Ultrahigh Pt‐Mass‐Activity Hydrogen Evolution Catalyst Electrodeposited from Bulk Pt

Maximizing the Pt utilization is important for the widescale implementation of Pt‐based hydrogen evolution reaction (HER) electrocatalysts, owing to the scarcity of Pt. Here, three‐component heterostructured HER catalysts with ultrahigh Pt mass activity in which hollow PtCu alloy nanospheres are supported on an array of WO3 on Cu foam, are reported. It has been pointed out that the use of Pt counter electrode in a three‐electrode configuration in evaluating catalysts’ HER performances in acidic media carries the risk of contaminating the working electrode in previous reports. Here, the authors rationally utilize this “contaminating” to “activate” low‐HER‐activity materials, maximizing the Pt utilization.
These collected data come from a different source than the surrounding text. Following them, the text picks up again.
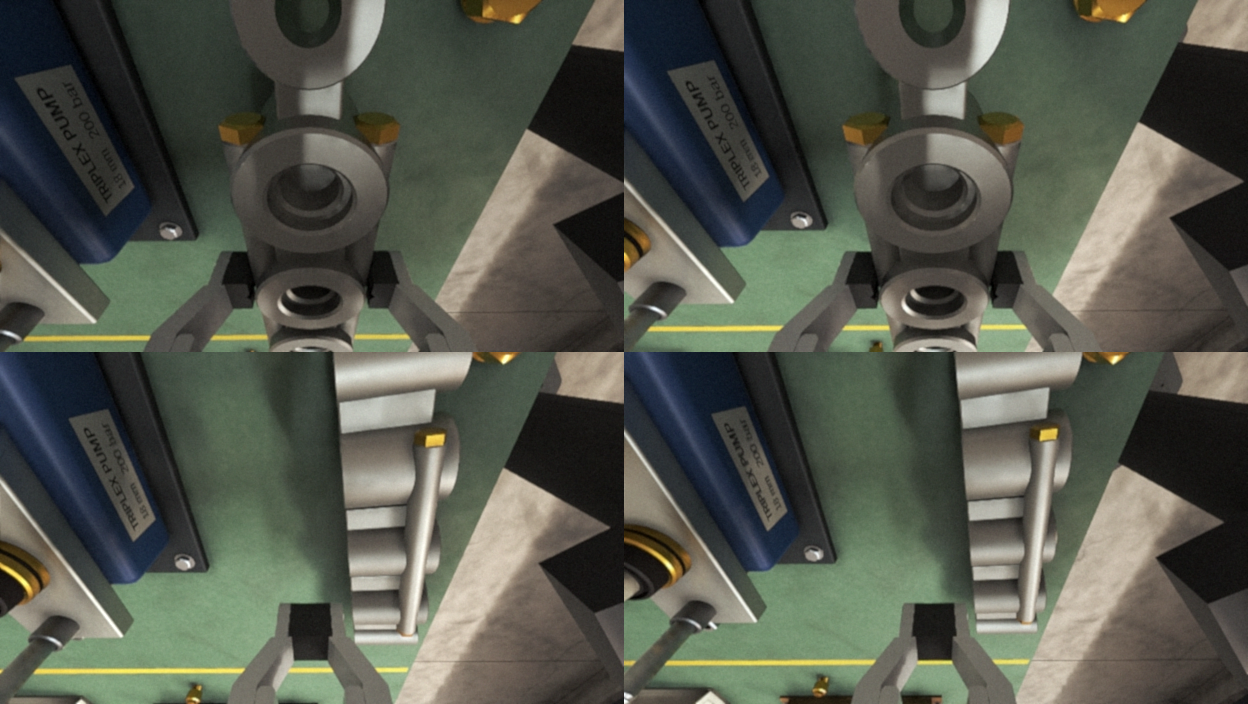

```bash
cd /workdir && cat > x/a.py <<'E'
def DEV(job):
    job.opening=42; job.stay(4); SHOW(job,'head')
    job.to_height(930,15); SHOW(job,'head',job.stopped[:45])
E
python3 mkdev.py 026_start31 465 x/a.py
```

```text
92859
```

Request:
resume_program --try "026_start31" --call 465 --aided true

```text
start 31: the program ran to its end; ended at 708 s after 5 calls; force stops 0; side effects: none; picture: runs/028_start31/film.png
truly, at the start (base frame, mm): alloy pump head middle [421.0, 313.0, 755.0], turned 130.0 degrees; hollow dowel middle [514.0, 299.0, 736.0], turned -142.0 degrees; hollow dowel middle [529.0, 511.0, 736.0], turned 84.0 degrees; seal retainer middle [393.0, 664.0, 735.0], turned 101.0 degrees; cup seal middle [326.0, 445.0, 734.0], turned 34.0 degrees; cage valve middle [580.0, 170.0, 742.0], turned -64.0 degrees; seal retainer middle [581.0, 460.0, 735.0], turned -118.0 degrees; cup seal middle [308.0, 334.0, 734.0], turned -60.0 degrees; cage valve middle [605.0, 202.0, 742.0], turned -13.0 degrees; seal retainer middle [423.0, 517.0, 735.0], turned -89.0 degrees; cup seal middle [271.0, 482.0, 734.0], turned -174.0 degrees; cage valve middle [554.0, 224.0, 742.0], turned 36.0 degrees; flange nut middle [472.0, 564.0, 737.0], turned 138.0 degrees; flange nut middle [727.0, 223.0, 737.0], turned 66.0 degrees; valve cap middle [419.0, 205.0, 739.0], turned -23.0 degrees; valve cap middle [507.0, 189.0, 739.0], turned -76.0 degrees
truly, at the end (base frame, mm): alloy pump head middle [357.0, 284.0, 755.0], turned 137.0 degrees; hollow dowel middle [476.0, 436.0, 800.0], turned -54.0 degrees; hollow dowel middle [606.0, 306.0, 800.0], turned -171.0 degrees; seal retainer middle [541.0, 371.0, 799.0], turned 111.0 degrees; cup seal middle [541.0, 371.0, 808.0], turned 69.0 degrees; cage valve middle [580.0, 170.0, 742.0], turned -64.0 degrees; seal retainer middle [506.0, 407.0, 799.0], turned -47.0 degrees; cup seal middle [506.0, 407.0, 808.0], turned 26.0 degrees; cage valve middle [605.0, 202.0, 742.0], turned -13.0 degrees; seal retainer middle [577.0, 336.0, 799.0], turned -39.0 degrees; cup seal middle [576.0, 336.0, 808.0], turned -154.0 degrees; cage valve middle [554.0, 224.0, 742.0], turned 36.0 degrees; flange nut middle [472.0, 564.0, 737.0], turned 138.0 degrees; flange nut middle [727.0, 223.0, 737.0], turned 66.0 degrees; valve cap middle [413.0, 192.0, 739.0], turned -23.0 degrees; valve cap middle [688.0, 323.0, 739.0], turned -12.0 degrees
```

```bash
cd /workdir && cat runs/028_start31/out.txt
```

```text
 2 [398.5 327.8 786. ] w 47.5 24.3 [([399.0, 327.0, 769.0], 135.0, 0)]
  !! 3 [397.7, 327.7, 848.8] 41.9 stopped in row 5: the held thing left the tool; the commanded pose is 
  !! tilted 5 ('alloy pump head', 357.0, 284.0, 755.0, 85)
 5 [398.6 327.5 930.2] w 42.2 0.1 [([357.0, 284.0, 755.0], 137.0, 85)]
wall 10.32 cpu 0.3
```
As a result, ultrahigh Pt mass activity is achieved, that is 1.35 and 10.86 A mg−1Pt at overpotentials of 20 and 100 mV, respectively, 27 and 13 times higher than those of commercial Pt/C catalysts, outperforming some state‐of‐the‐art Pt‐single‐atom catalysts. The hollow sphere structure and PtCu alloying increase the number and reactivity of active sites. Density function calculations and electrochemical experiments reveal that the synergy between WO3 and Pt is also responsible for the high HER activity where the hydrogen spillover effect triggers the Volmer–Heyrovsky mechanism and promotes the rapid removal of H* from Pt to re‐expose the active sites. The authors rationally utilize the Pt counter electrode “contaminating” to “activate” low‐hydrogen evolution reaction‐activity materials. The obtained hollow PtCu alloy supported on an array of WO3 on Cu foam shows an ultrahigh Pt mass activity, because of the increased Pt utilization, hydrogen spillover effect, and the favorable mass and electron transfer.